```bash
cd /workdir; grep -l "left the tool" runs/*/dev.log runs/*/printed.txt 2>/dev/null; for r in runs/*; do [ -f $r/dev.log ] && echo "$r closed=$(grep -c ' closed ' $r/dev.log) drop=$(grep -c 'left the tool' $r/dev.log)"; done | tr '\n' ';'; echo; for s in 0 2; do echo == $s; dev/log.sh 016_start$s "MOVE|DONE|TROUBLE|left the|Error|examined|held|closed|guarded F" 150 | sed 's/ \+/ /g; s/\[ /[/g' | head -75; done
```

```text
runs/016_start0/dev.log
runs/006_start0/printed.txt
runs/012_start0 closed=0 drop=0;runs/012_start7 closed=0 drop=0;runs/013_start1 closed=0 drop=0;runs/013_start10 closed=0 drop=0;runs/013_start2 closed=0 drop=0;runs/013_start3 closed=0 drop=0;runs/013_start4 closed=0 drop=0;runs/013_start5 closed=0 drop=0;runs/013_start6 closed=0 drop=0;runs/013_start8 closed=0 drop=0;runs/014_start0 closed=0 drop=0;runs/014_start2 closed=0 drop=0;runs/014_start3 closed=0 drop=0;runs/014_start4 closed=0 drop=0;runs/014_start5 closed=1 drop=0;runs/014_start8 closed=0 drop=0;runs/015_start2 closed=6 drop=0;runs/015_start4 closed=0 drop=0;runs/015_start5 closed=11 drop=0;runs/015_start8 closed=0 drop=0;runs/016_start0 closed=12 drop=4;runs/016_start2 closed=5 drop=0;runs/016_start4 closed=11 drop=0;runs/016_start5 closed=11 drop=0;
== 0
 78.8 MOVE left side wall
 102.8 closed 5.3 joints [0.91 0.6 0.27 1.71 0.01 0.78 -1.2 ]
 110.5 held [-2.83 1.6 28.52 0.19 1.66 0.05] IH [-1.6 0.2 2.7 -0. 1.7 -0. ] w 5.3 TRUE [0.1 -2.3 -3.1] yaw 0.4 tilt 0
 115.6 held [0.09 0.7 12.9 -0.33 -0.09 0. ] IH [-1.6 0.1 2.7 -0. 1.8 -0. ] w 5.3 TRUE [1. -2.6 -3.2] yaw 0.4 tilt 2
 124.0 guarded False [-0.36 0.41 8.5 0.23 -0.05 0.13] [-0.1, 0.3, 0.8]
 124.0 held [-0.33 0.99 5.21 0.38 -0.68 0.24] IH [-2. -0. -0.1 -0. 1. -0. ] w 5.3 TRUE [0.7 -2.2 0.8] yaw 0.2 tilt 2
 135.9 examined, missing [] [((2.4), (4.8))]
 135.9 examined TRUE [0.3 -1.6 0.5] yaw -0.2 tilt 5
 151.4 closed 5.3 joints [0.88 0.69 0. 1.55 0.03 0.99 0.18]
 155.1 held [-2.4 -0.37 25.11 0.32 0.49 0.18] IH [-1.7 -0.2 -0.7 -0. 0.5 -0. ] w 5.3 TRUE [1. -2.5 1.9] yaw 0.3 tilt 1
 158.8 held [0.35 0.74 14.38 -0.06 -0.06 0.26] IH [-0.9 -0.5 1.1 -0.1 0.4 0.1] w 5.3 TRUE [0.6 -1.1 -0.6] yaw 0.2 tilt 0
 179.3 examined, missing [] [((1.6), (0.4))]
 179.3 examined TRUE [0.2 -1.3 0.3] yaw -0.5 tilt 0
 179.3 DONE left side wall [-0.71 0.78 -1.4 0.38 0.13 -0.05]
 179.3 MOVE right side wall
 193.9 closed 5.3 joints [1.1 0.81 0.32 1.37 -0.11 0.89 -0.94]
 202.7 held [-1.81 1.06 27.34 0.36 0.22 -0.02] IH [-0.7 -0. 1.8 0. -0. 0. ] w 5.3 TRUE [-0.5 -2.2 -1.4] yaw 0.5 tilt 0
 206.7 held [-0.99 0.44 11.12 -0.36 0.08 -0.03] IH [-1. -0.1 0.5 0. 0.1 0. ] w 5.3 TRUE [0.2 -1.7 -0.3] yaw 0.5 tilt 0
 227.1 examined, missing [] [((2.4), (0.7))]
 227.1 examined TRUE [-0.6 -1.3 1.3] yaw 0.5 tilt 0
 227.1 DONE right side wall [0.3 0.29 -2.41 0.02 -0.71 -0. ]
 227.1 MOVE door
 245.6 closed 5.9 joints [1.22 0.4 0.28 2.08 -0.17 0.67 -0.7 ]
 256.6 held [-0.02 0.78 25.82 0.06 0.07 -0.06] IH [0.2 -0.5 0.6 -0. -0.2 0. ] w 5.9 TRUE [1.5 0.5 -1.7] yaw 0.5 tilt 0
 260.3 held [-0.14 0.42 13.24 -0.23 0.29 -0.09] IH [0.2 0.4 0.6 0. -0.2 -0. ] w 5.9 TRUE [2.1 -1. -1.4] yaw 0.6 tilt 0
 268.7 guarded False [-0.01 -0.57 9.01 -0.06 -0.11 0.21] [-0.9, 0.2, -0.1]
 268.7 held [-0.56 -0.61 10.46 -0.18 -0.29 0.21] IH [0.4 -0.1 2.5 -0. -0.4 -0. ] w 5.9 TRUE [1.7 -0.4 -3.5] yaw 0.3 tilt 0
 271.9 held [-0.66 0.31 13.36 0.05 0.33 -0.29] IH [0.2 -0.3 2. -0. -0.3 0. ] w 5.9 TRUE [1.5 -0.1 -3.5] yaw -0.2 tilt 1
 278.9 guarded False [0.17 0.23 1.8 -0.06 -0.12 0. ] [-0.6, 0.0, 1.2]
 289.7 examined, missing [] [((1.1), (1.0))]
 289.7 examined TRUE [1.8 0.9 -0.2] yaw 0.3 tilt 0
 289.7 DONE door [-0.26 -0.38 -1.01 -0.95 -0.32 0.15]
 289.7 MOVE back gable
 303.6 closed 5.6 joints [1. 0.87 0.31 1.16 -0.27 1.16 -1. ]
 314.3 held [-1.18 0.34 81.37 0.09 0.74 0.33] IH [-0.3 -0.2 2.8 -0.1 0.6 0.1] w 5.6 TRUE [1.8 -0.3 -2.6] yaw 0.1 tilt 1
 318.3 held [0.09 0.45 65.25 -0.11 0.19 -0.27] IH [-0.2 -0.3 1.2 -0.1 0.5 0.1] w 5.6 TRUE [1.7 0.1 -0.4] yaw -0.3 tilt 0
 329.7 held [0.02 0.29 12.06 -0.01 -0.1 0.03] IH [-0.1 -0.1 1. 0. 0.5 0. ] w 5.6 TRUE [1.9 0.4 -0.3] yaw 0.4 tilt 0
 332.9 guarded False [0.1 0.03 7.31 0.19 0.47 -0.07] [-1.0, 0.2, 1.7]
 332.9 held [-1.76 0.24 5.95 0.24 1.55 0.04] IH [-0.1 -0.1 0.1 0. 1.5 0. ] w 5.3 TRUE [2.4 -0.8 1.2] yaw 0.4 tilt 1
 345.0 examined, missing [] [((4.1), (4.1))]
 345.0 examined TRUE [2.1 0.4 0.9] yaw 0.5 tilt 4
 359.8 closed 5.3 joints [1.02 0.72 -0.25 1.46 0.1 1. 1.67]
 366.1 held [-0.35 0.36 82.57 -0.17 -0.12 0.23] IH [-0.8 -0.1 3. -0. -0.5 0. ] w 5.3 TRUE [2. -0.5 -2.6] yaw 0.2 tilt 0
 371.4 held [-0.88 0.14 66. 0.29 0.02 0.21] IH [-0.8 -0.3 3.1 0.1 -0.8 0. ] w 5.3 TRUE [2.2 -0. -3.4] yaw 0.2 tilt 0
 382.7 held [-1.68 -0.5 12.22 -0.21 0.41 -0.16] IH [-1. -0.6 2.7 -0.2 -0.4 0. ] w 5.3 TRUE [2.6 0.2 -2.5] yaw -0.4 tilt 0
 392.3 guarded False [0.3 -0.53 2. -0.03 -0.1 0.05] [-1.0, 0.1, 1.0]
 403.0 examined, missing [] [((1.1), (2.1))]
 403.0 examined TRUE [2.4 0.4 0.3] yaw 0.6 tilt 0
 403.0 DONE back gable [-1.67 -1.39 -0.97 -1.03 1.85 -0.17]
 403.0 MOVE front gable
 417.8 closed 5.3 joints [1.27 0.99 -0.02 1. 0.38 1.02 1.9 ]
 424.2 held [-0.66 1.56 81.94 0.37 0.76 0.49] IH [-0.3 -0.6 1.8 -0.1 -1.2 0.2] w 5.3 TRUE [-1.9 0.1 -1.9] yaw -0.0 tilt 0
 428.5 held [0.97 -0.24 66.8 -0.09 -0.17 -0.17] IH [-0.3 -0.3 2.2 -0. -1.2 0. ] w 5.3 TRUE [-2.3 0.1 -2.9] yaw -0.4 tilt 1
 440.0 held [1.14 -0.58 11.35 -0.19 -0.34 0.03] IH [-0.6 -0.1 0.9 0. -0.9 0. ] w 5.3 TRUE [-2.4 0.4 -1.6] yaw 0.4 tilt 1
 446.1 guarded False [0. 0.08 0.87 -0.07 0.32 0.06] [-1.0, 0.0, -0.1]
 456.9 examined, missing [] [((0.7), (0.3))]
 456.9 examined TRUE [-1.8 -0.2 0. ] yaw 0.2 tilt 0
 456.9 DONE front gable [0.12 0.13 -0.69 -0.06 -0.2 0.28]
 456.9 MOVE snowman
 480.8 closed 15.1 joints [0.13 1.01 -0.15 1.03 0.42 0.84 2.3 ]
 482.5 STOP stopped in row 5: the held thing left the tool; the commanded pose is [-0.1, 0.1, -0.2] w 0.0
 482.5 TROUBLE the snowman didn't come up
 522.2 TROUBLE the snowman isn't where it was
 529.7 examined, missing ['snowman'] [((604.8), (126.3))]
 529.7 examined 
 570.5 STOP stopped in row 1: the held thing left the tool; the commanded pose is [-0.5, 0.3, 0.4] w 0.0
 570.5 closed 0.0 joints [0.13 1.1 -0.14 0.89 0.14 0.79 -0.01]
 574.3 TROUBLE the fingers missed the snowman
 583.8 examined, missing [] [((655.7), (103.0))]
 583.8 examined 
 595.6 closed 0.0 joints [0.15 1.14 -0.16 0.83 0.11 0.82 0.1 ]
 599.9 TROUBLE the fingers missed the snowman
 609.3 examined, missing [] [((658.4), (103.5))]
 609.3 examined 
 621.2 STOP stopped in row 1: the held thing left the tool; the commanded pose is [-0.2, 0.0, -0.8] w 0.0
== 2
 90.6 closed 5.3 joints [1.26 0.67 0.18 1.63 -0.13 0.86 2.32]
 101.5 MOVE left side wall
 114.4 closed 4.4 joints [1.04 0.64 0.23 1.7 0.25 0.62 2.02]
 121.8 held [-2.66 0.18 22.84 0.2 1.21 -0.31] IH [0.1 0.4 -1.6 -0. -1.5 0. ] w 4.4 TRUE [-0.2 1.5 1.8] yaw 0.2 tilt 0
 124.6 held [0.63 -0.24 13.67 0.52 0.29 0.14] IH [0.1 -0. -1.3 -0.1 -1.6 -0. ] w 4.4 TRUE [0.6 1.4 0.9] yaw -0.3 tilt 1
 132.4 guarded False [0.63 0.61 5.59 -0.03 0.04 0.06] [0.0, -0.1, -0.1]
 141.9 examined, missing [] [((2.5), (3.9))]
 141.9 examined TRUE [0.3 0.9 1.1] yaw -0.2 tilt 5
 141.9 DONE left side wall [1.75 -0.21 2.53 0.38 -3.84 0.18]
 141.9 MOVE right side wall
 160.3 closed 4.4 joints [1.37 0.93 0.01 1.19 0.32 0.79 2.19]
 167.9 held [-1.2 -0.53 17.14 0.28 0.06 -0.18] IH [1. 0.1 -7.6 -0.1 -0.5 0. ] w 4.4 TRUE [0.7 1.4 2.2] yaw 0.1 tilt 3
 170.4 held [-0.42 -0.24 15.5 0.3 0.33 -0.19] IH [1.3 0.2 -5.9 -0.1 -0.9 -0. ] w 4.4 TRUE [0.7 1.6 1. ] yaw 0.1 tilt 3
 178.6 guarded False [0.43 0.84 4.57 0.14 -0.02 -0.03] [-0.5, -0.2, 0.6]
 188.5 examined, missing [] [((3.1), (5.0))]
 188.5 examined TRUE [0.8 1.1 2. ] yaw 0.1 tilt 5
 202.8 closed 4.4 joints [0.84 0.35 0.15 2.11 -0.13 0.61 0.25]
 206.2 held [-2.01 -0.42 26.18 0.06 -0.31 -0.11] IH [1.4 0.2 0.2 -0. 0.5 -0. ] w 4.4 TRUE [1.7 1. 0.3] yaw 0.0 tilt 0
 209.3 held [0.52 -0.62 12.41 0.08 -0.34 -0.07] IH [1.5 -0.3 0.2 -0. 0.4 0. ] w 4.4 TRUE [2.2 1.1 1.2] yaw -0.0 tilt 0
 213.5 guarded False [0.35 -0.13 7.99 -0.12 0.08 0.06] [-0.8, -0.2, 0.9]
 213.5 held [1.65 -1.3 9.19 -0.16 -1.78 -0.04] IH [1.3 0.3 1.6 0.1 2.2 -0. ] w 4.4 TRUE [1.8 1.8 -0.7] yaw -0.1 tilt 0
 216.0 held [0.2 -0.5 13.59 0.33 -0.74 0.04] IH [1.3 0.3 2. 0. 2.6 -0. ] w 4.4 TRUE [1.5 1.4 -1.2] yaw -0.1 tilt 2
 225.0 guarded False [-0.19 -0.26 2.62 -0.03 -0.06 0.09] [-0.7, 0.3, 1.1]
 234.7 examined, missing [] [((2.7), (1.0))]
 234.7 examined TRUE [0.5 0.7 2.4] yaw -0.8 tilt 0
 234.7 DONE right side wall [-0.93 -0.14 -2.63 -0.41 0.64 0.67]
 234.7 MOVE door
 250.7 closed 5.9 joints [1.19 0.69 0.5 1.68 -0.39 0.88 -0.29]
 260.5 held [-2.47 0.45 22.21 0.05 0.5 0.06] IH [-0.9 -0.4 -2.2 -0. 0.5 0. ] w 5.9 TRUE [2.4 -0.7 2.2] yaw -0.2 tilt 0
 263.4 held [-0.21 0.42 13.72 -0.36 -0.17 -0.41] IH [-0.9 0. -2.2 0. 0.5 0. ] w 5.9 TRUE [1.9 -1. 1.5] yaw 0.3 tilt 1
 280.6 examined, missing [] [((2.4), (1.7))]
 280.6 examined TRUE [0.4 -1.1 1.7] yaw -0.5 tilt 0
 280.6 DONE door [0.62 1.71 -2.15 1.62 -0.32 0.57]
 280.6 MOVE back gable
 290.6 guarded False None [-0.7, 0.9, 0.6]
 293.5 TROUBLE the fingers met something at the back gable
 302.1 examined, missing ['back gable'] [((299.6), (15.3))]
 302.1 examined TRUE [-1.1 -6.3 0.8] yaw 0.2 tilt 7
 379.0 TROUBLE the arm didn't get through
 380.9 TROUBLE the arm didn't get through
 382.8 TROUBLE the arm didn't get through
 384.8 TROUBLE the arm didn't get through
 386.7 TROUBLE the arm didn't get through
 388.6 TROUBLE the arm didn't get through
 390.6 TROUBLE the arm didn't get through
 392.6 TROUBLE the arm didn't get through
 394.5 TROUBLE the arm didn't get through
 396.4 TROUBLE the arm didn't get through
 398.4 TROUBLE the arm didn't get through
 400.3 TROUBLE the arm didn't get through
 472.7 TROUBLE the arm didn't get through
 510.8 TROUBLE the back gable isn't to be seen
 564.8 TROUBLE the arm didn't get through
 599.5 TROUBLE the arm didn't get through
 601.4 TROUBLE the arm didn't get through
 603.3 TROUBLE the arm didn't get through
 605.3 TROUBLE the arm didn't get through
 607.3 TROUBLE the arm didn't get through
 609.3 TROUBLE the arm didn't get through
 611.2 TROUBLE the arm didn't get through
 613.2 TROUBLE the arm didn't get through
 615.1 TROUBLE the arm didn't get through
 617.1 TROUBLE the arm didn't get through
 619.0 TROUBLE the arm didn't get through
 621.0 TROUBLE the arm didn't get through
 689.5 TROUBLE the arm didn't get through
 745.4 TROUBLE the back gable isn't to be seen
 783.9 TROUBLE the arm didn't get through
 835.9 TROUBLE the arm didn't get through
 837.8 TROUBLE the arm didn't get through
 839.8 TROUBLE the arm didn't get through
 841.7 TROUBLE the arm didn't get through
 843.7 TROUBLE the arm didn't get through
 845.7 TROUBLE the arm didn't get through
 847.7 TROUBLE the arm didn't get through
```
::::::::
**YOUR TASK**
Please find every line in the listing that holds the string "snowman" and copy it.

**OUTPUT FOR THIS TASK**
 456.9 MOVE snowman
 482.5 TROUBLE the snowman didn't come up
 522.2 TROUBLE the snowman isn't where it was
 529.7 examined, missing ['snowman'] [((604.8), (126.3))]
 574.3 TROUBLE the fingers missed the snowman
 599.9 TROUBLE the fingers missed the snowman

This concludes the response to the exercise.